The Best Damn Baseball Game, Ever by G David Schwartz

It was the best damn baseball game I had ever attended. We lost ten to one. The sun was about a hundred and ten degrees, in the shade, of course. I ate too many hot dogs with too much relish.

I never had a better time in my life.

Schofield was off the injured list. Man, I wanted to see that game more than anything. The only problem was that I had to finish that boring Greenwood report before I had any time to myself.

“Have anything planned for tonight?” Mr. Martin said as he stuck his head in my cubby.

“Greenwood,” I said helplessly indicating the pile of papers stacked randomly on my desk.

“Good!” Mr. Martin said with venomous delight.

I was convinced Greenwood would have waited a week or two for the papers. But Martin thought expediency, whatever that was, required we have the papers ready bright and early Monday morning.

A few days advance notice would have been nice. But somebody, and I won’t mention any names, gold-bricked until the last minute, then promised all the glory for himself. Some lug would do all the sweatwork. That would be me.

The day could not have begun worse. The coffee machine failed to work. Then as a joke, Slater sent me to Xerox a picture of a coffee for McGruter. It wasn’t bad enough when the Xerox began spitting copies out of control, but Martin entered at the most frustrating moment. I really didn’t think he would deduct the cost of the machine from my paycheck. Still, for a guy like that, the threat was more important and the execution.

I shouldn’t use the word ‘execution.’

Then Myrtle went home sick leaving me with no one who could work the word processor to make sense of the papers I was going through. Not that it mattered. The fancy oriental brass tree fell and severed the lines, which connected the machine to the electrical outlet. No one could afford to lend me their word processor. It took most of the afternoon to run down the old-fashioned typewriter. Not that it mattered. The keys had rusted shut.

You can imagine my surprise when things suddenly began going right. Benson had to leave to meet his wife at the emergency room. This freed up not only his word processor but his secretary as well. Then I learned that people could type more than twenty-three words per minute.

Cynthia finished the report as quickly as I could edit the pages. We were done, miracle of miracles, before normal quitting time.

Martin stuck his head in the door a second time just before five o’clock.
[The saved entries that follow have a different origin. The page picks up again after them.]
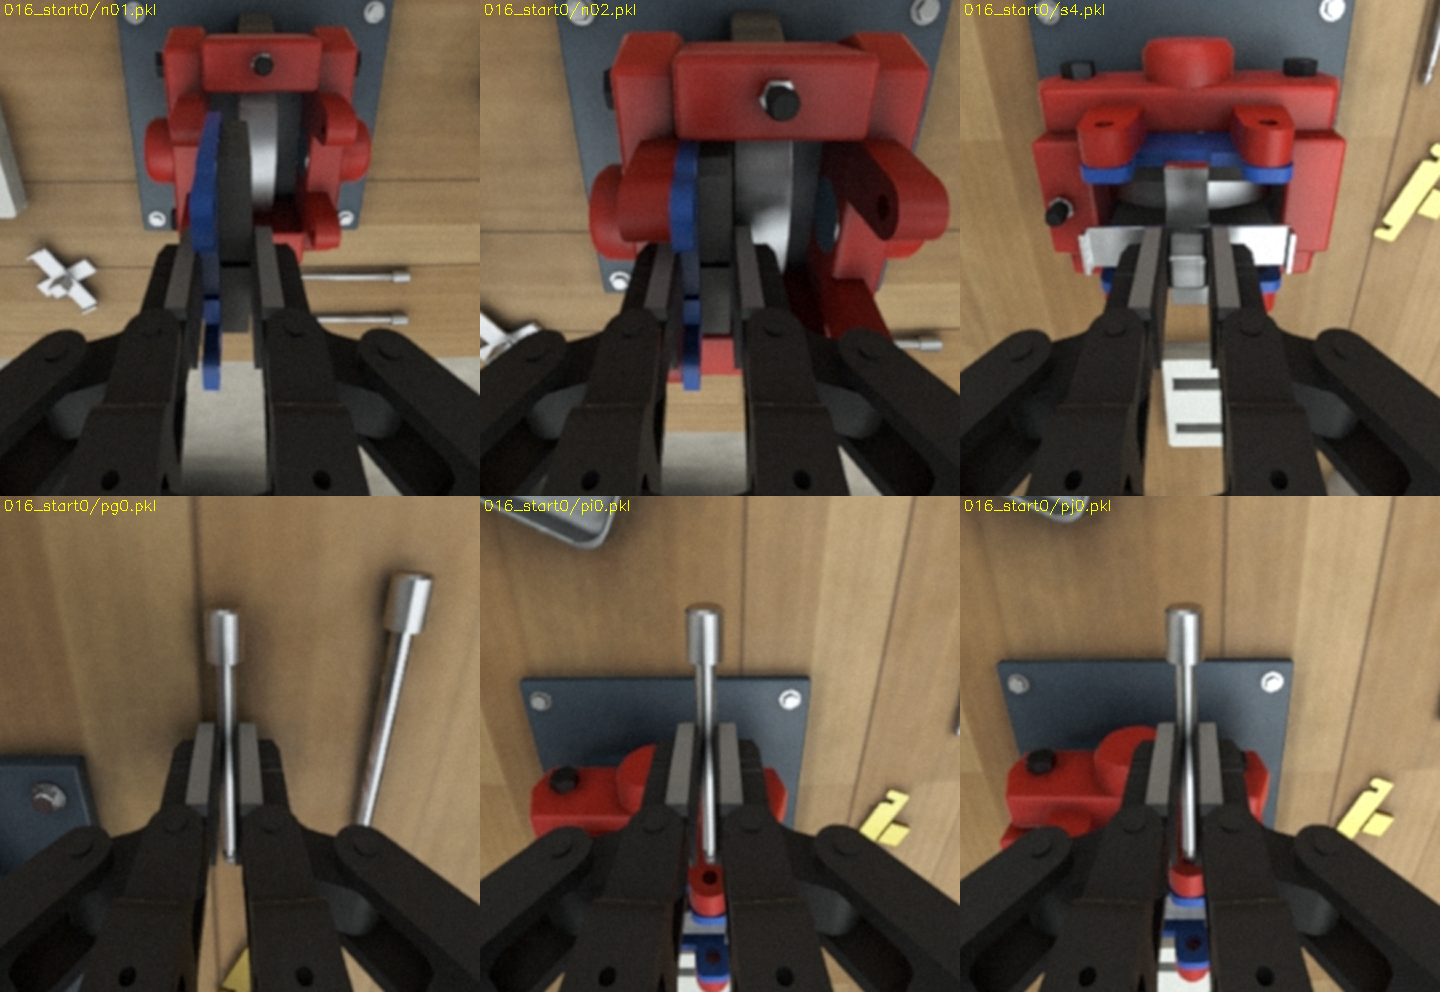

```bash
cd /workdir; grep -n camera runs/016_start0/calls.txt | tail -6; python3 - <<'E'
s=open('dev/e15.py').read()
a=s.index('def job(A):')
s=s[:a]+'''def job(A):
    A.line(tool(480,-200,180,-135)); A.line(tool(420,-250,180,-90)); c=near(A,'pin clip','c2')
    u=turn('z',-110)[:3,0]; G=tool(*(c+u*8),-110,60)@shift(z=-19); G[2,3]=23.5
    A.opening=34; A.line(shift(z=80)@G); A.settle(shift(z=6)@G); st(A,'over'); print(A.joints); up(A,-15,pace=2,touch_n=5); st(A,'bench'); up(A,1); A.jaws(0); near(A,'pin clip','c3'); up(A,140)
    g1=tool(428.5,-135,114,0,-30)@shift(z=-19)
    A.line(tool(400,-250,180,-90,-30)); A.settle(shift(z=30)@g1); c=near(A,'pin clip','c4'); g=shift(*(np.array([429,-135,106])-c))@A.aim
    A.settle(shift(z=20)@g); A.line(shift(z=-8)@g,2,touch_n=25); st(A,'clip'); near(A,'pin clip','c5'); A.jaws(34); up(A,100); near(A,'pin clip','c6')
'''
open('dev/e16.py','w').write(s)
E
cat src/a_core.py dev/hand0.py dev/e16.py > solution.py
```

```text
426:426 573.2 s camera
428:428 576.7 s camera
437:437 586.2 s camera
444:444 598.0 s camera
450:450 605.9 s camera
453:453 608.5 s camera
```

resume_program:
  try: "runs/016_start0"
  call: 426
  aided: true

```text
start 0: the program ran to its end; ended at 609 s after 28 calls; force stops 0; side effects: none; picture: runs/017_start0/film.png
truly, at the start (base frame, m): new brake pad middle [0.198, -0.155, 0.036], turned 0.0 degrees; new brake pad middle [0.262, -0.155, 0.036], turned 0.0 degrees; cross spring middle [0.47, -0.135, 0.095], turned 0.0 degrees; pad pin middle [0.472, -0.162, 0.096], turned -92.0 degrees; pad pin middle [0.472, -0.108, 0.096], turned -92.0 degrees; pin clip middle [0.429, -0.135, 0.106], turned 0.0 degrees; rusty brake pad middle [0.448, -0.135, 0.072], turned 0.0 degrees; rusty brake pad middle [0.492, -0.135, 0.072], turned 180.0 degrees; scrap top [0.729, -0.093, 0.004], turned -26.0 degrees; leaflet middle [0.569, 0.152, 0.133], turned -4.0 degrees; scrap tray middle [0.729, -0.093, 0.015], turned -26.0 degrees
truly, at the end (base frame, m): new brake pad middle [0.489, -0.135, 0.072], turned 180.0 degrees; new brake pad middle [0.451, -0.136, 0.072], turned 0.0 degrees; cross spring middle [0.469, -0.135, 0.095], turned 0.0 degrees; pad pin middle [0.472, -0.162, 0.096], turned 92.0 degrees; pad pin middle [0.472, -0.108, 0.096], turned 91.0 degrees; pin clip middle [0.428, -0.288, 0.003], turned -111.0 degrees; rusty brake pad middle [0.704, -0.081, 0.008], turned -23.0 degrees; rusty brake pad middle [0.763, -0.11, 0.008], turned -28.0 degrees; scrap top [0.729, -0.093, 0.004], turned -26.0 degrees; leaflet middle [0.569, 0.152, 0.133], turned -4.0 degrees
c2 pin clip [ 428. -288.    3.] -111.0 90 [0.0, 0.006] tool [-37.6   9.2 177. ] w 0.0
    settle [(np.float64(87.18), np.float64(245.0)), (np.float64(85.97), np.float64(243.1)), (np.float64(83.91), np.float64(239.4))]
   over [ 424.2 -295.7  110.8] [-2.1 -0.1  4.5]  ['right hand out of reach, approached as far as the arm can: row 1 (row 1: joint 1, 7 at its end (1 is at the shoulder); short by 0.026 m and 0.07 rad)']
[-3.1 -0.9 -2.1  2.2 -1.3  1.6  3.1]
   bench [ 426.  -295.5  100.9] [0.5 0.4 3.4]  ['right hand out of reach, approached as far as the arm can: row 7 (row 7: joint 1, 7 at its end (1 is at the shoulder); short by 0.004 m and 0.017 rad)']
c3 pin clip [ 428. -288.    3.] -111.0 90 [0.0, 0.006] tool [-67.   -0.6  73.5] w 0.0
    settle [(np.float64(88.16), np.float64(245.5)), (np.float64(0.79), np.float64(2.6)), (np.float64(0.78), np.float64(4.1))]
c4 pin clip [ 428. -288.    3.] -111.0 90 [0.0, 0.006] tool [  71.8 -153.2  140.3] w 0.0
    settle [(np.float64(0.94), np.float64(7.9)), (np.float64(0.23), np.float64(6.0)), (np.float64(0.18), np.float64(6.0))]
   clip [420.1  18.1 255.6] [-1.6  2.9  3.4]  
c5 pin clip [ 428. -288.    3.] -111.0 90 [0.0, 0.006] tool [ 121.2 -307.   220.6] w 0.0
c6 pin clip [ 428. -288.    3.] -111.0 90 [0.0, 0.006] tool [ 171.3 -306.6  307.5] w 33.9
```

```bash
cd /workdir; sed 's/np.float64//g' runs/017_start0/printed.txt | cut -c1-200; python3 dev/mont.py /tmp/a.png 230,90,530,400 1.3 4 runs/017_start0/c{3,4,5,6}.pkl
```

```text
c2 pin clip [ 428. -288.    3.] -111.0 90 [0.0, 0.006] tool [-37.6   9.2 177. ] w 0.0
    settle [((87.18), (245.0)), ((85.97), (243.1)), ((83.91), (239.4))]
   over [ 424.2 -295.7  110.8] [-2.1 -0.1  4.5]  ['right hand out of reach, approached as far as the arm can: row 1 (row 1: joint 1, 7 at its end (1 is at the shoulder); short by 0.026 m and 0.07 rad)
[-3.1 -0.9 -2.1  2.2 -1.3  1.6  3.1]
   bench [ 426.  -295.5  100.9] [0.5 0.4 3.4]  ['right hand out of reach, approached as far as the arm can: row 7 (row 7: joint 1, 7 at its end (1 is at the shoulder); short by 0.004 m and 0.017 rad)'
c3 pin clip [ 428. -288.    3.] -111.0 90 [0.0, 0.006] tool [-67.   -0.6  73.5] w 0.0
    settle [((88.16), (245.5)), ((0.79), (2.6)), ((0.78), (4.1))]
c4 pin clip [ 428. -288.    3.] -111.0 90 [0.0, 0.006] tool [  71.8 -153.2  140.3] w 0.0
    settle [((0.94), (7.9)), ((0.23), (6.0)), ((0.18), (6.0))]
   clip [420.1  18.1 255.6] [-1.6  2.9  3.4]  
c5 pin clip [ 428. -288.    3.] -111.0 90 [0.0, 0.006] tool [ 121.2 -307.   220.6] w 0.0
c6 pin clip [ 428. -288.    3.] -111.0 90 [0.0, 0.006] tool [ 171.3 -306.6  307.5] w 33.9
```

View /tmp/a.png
I was locking my desk.

“How’s it going?”

“Fine,” I said, “Greenwood report all finished and being delivered to your desk even as we speak.” I had keyed on the words ‘your desk’ because I thought his furniture would have more insight into the document than would he.

“Good,” he said with a grim sneer, “That means you can join the rest of us at the game.”

Yes, sir. That was the greatest day of my life. An inside pitch blasted Scofield’s elbow and sent him wincing to the ground. He had to be carried from the field on a stretcher. Vince Brady, left fielder for the visiting team, had hit a home run, a triple, a grand slam, and two doubles his first five appearances at bat. The beer was flat and warm. The brats and mets were cold. Large yellow stains formed under my favorite shirt, and I had to sit next to Martin.

Neither of us wanted to be seated next to one another, but that was the way the boys shuffled and juggled to the reserved seats next to third base. Ironically, Slater, McGruter, Sanders, Crawfield and the others were trying to jockey as close to Martin as they were able. Martin was jostled and bumped as we walked down the narrow steps. Finally, he was spun into me during my attempt to evade him.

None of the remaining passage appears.